Is building an Al photo app a smart thing to do in the big 2026?

Reddit r/artificial / 3/28/2026

💬 OpinionSignals & Early TrendsIdeas & Deep AnalysisTools & Practical Usage

Key Points

  • The post discusses a potential AI photo-upgrading/app idea for dating and aesthetic use, highlighting backlash where users are accused of catfishing or cheating because the images imply real-world presence they didn’t have.
  • The author compares the general stigma around AI (“stealing jobs” and “slop”) with the market reality that many users still want affordable, good-looking photos without paying photographers.
  • It notes recent context from the shutdown of “Sora,” suggesting the timing may be sensitive or confusing for builders who rely on public AI image/video tooling.
  • The central question is whether an AI photo SaaS can be sustainable given reputational risk and how to market it effectively despite negative perceptions of generative AI.
  • The discussion is framed as a practical go/no-go for founders: demand exists, but customer trust, positioning, and compliance with user expectations may determine survival.

A buddy of mine runs an AI photo upgrader for dating profiles, and the backlash he gets is brutal. People call it catfishing and cheating because, honestly, it is fake. You weren't actually in that location.
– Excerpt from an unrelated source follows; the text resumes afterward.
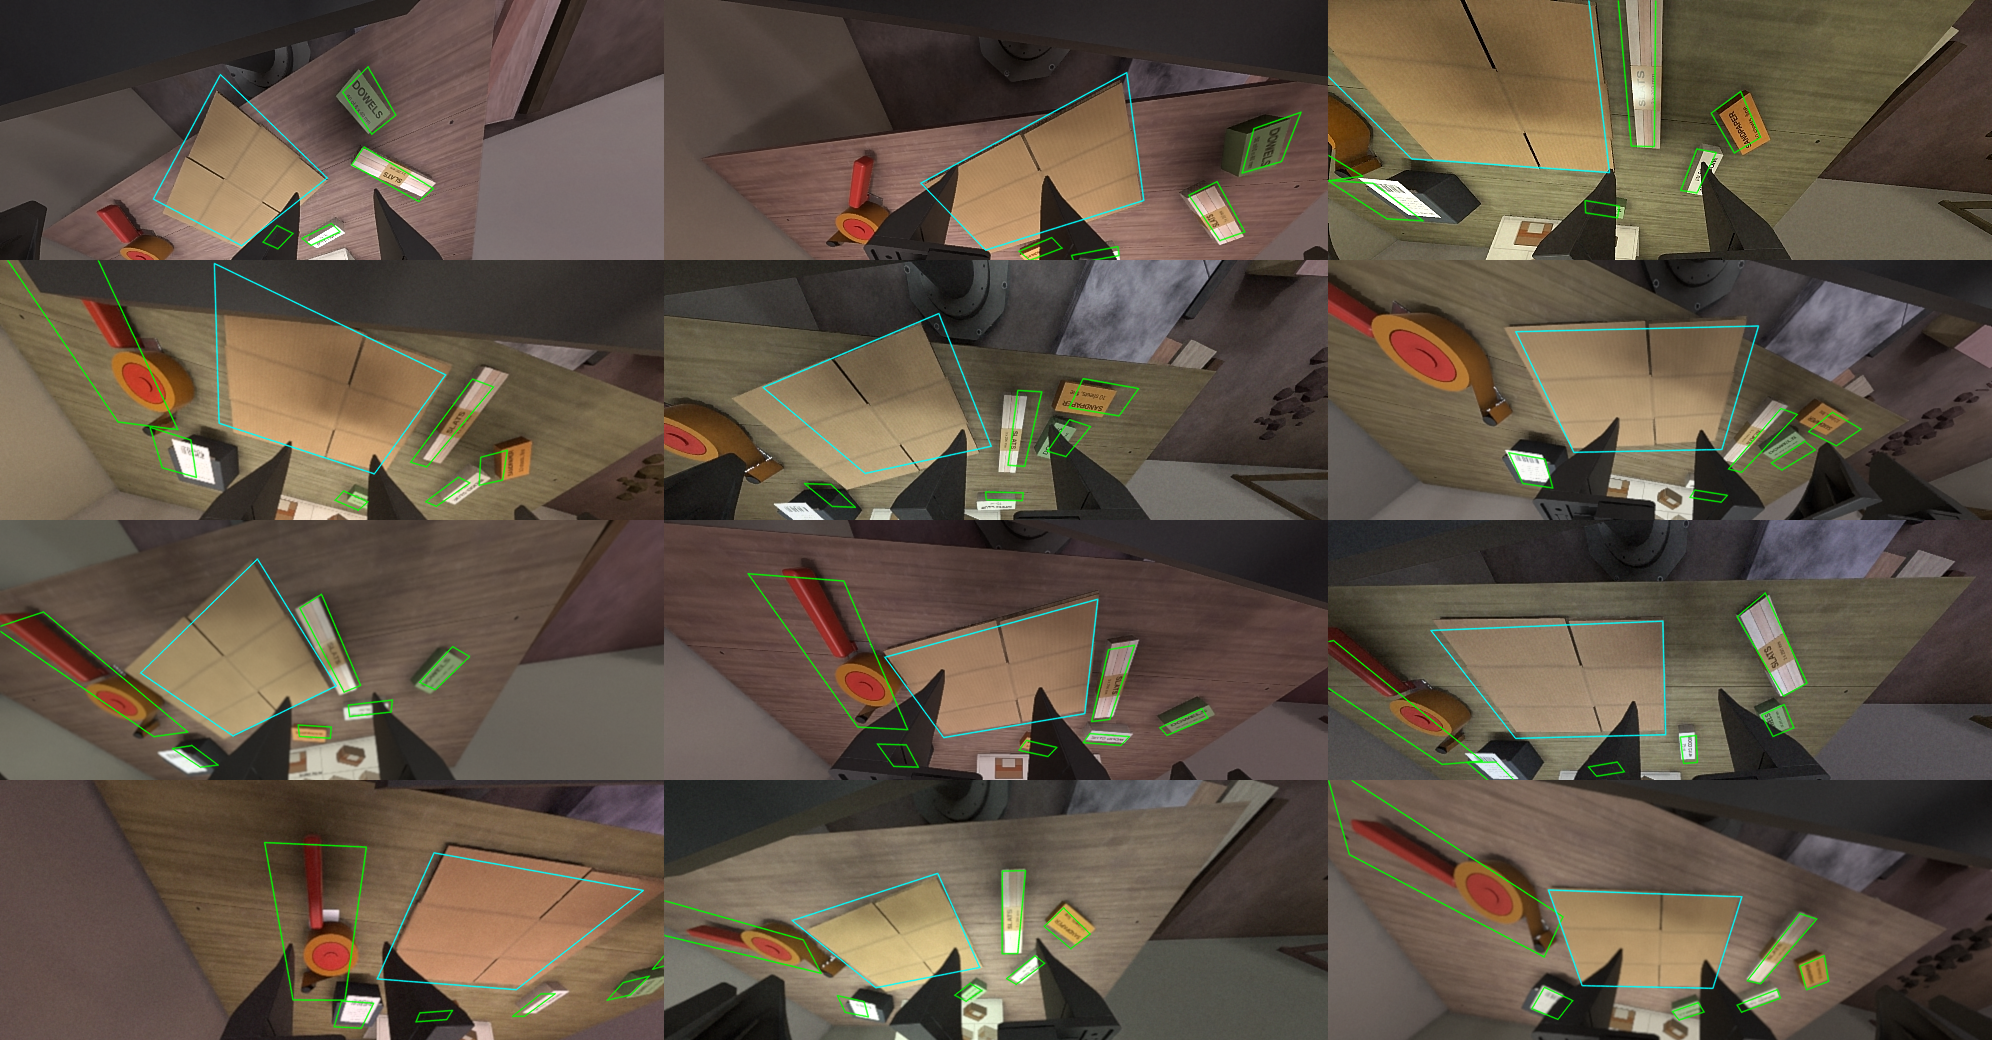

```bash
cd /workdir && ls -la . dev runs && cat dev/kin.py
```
I myself had the idea of building an AI prompt library for lifestyle/aesthetic photo with built in AI studio generator and I'm second-guessing it. Especially now that sora just shut down and a lot of people are talking about it

People seem to hate 'AI' on principle. They think it's stealing jobs or flooding the internet with slop. But at the same time, nobody wants to pay a photographer $500 just to look good on Instagram.

For those in the SaaS space: is there actually a sustainable business here, or am I just going to get roasted? Curious how you market something when the tech itself has such a massive stigma.